Colombia y su número de ilusionismo de Estado. Fue el martes de la semana pasada. A las 21.03 se abrieron las puertas de la prisión de alta seguridad de Cómbita y salieron cuatro camionetas y un automóvil, que desfilaron ante medio centenar de periodistas. Esperaban a John Jairo Velásquez, Popeye, un tipo de 52 años que llevaba preso de los 29, cuando era el jefe de los sicarios de Pablo Escobar. Mientras los periodistas —y a través de ellos todo el país—, lo imaginaban en alguno de aquellos vehículos, un coche oscuro de cristales tintados y con las luces apagadas circulaba por un camino interior hacia el penal de El Barne, parte del mismo complejo. Unas dos horas después depositó a Popeye en la calle 170 de Bogotá, donde lo esperaba una camioneta.
Durante los 23 años que pasó en prisión, Popeye reconoció haber matado a unas 300 personas y haber ordenado el asesinato de otras 3.000. La semana pasada, después de cumplir tres quintas partes de su condena, un juez le concedió la libertad condicional. “Cuando salga, no pienso hacerle mal a nadie”, había anunciado hace unos meses en una entrevista en la revista Bocas, en la que también decía que los únicos enemigos que quedaban dispuestos a matarle eran los hermanos Ochoa. Ahí está contenido aquello capaz de convertir a un Estado en ilusionista. Colocar a Popeye fuera del alcance de los Ochoa. Y sacarlo también de la vida del resto.

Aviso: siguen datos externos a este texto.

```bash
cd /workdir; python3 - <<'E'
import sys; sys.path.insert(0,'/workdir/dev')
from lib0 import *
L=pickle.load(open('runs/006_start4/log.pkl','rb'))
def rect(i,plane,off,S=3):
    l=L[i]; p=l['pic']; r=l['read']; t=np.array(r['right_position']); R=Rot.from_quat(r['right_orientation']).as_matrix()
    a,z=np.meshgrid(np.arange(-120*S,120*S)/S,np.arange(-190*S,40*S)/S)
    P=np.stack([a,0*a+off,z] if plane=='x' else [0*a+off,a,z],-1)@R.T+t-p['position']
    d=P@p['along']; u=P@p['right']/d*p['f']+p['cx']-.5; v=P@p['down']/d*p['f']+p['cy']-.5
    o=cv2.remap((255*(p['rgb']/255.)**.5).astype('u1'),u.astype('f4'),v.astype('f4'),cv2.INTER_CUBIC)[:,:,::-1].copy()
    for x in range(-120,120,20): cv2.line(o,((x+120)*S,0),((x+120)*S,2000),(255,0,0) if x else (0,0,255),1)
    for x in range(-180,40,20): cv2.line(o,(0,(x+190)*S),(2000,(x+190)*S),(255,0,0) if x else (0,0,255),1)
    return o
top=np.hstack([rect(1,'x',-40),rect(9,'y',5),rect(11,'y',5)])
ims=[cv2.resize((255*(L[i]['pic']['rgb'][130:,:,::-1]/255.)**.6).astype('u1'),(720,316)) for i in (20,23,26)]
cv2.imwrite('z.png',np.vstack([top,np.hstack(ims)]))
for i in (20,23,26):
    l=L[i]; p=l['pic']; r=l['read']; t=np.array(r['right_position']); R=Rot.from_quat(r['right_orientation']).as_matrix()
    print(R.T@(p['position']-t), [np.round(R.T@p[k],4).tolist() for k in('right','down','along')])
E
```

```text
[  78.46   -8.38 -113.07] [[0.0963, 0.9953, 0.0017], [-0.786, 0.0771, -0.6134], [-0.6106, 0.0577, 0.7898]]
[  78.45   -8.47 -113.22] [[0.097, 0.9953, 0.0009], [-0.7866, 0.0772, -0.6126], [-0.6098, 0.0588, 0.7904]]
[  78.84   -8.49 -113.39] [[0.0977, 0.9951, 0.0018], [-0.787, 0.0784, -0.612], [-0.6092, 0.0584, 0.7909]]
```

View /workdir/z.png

Una de las condiciones de la libertad fue que aceptara vivir en el anonimato, lejos de sus conocidos. Desaparecer. El mecanismo de la puerta de la madre que cita Joan Didion en El año del pensamiento mágico. A su hijo de 19 años lo había matado una bomba en Kirkuk. “Vi al hombre vestido de verde y lo supe. Pero pensé que mientras no le dejara entrar no podría decírmelo. Y entonces nada de eso habría sucedido. Así que él seguía diciendo: ‘Señora, necesito entrar’. Y yo le decía: ‘Lo siento, pero no puede entrar’”. Mientras circule en el auto de cristales tintados, Popeye tampoco habrá regresado del todo.